📚 Chemo: platins, taxanes, bortezomib, ICIs, ART: didanosine, stavudine, zalcitabine, Abx: metronidazole, linezolid, quinolones, nitrofurantoin, TB: isoniazid, dapsone, Amiodarone

⚪ Just like we give high-dose IV thiamine for Wernicke-Korsakoff, empiric IV thiamine should also be given for acute polyneuropathy if any signal at all for malabsorption/malnourishment (”IVT > IVIg”)

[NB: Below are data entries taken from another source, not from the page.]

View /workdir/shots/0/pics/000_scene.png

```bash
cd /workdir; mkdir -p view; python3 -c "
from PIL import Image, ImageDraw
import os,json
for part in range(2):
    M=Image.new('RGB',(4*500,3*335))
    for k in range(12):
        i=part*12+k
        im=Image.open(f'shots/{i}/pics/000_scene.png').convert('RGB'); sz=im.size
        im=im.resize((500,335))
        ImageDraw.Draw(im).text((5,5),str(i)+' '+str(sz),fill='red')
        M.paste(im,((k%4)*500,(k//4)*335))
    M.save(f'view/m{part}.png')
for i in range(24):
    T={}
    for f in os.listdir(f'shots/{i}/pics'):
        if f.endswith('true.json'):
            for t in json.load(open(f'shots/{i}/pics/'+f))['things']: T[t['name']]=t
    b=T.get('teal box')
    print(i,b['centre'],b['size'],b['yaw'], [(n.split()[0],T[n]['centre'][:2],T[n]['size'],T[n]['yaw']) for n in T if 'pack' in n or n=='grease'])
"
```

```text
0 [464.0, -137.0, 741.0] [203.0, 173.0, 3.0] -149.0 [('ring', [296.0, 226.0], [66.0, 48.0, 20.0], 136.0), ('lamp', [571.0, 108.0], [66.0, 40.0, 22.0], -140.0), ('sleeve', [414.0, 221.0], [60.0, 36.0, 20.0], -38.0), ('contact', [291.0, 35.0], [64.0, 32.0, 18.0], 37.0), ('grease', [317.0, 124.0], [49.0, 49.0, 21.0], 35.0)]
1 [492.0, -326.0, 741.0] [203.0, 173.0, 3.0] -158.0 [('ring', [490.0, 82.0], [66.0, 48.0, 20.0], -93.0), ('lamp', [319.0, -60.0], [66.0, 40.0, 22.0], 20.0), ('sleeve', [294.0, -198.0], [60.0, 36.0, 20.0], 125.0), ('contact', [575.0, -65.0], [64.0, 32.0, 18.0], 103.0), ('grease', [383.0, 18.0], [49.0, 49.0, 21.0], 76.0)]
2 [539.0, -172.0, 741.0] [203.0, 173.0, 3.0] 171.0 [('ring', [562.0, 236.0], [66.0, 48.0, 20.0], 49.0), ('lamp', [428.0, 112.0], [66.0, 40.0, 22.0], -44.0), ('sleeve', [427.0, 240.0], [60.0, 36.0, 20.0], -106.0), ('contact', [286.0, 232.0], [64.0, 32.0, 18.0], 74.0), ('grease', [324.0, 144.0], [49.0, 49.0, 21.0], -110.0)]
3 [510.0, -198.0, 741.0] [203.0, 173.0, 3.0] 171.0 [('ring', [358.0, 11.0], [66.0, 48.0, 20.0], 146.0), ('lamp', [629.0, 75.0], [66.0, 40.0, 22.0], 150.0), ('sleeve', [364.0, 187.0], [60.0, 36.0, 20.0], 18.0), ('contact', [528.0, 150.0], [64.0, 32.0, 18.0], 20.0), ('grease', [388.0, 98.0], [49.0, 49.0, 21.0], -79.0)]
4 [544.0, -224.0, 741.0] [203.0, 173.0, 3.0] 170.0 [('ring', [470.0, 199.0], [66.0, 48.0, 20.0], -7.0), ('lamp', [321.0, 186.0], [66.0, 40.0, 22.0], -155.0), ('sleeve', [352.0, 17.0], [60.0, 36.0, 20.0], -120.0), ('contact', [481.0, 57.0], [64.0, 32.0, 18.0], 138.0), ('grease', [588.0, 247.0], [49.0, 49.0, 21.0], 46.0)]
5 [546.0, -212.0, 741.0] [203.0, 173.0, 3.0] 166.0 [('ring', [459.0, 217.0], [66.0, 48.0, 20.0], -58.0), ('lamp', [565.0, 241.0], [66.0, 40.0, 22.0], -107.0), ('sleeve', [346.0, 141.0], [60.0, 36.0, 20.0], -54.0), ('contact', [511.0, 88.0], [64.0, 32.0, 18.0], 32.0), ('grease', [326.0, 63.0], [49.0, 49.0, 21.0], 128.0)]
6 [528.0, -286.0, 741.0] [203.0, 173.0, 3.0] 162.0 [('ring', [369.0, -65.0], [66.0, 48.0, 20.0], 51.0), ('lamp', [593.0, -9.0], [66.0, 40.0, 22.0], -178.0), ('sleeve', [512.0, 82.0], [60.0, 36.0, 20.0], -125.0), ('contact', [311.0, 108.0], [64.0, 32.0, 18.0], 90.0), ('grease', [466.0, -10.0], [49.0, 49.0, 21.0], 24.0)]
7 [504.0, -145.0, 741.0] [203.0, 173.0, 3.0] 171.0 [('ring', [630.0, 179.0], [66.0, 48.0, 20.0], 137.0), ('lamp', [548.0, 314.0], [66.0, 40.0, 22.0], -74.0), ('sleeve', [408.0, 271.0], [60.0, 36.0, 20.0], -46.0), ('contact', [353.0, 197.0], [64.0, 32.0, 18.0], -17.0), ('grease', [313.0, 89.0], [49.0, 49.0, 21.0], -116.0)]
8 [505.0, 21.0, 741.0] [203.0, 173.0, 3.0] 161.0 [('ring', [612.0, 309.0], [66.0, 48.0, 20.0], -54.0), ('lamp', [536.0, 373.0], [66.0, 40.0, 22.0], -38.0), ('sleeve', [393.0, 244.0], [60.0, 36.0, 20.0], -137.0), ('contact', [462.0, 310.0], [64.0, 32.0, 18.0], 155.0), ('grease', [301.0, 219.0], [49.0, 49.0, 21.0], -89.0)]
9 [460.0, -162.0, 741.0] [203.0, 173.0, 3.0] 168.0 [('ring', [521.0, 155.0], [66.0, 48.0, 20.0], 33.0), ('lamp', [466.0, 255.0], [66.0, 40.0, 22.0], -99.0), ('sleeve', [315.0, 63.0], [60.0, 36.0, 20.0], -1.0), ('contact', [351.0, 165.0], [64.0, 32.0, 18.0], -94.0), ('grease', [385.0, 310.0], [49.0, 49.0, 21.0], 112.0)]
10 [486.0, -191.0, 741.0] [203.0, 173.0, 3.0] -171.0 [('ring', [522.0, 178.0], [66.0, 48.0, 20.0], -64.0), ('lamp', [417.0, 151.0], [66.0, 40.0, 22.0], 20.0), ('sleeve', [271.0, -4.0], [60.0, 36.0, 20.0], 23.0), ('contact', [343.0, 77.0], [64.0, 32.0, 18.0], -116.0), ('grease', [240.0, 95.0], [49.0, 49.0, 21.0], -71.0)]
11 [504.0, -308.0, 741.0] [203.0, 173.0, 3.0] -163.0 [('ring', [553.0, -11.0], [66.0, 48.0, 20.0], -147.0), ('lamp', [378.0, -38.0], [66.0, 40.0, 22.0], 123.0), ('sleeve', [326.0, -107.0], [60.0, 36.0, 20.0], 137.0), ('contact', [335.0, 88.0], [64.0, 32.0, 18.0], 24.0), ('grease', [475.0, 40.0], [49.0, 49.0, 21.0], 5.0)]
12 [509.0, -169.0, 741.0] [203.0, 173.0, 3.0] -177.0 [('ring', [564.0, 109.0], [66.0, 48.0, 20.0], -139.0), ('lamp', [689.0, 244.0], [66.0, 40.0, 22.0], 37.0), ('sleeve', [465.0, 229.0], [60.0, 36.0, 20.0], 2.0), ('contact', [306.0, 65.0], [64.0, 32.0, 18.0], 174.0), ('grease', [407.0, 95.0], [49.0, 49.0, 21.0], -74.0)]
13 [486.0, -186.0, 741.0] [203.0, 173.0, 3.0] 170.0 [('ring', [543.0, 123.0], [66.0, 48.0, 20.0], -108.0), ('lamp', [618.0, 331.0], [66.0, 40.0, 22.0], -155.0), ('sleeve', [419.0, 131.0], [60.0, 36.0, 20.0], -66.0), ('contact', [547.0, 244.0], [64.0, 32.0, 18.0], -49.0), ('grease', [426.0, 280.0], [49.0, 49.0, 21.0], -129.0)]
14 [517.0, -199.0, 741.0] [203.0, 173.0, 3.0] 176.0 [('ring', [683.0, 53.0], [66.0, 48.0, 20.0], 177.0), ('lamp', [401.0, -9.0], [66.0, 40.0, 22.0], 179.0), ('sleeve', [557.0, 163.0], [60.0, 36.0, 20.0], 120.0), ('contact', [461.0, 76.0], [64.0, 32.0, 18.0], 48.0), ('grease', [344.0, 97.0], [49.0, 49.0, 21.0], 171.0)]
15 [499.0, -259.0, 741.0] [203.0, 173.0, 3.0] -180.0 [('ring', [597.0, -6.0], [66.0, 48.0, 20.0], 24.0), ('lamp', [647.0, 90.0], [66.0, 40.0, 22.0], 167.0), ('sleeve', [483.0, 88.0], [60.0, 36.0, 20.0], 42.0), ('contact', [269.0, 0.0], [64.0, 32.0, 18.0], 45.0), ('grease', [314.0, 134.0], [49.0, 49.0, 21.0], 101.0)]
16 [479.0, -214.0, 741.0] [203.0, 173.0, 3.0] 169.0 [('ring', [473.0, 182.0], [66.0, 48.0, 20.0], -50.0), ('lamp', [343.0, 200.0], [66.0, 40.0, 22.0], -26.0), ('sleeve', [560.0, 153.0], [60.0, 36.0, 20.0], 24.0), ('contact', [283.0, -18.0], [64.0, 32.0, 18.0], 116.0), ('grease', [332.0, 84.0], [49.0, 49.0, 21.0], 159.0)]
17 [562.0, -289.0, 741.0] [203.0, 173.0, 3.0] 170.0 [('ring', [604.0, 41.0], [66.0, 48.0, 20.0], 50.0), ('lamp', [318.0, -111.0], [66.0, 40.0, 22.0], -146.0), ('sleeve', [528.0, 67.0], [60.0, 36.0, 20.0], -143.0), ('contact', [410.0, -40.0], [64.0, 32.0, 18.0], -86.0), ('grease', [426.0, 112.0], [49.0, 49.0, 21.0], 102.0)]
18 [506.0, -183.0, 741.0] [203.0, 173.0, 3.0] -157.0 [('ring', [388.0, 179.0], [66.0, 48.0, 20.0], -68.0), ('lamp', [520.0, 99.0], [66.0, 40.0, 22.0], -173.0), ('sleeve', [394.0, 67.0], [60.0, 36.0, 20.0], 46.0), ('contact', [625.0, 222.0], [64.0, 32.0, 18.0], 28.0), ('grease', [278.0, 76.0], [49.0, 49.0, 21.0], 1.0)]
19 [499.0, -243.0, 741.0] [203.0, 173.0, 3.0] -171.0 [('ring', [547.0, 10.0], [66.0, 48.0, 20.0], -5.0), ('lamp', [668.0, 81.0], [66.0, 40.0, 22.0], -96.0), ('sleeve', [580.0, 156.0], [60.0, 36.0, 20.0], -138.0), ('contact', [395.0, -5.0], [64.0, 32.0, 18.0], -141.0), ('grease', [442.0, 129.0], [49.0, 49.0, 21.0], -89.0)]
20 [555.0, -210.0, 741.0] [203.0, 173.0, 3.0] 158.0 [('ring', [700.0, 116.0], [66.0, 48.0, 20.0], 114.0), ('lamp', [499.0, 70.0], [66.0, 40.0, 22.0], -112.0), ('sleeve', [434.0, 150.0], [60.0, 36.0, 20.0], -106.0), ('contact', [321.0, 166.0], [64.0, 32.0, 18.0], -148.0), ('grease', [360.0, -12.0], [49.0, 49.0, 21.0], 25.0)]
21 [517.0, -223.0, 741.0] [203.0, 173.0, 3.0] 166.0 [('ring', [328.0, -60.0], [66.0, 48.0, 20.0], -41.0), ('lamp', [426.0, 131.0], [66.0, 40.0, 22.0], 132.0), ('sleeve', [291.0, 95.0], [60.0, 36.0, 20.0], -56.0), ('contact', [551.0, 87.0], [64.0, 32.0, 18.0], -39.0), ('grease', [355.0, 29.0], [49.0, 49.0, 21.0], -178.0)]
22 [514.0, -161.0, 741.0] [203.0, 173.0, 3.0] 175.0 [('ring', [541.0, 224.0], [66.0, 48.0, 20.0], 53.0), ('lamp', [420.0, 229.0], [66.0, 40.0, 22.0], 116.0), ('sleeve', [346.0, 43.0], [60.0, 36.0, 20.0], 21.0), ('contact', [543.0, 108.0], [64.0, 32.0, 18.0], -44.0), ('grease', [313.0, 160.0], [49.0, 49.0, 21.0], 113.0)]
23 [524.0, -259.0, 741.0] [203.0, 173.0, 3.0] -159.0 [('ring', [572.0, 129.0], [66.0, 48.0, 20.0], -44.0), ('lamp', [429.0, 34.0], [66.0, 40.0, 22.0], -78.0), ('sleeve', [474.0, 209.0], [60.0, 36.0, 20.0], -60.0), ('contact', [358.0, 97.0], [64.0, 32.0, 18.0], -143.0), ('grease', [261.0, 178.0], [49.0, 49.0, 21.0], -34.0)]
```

🚰 Lumbar Puncture (@MarcusVPinto)? The utility of the LP for acute polyneuropathy is not to confirm AIDP (i.e. Guillain-Barre), but to rule out other potential diagnoses, such as W. nile virus, other polio-like infections, sarcoidosis, & leptomeningeal malignant spread. Albuminocytologic dissociation is non-specific & only occurs in 50% of AIDP patients within the 1st week, & ~80% of patients after the 1st week. The sensitivity increases to about ~90% after several weeks. The lack of specificity derives from numerous reasons for ↑ CSF protein > 45 mg/dL, including diabetes, spondylosis, & various inflammatory neuropathies. More importantly, if CSF protein is high but CSF cell count is > 50 cells/mm^3, this is a signal not for AIDP, but for infectious polyradiculitis or infiltrative process (e.g. leptomeningeal malignant spread)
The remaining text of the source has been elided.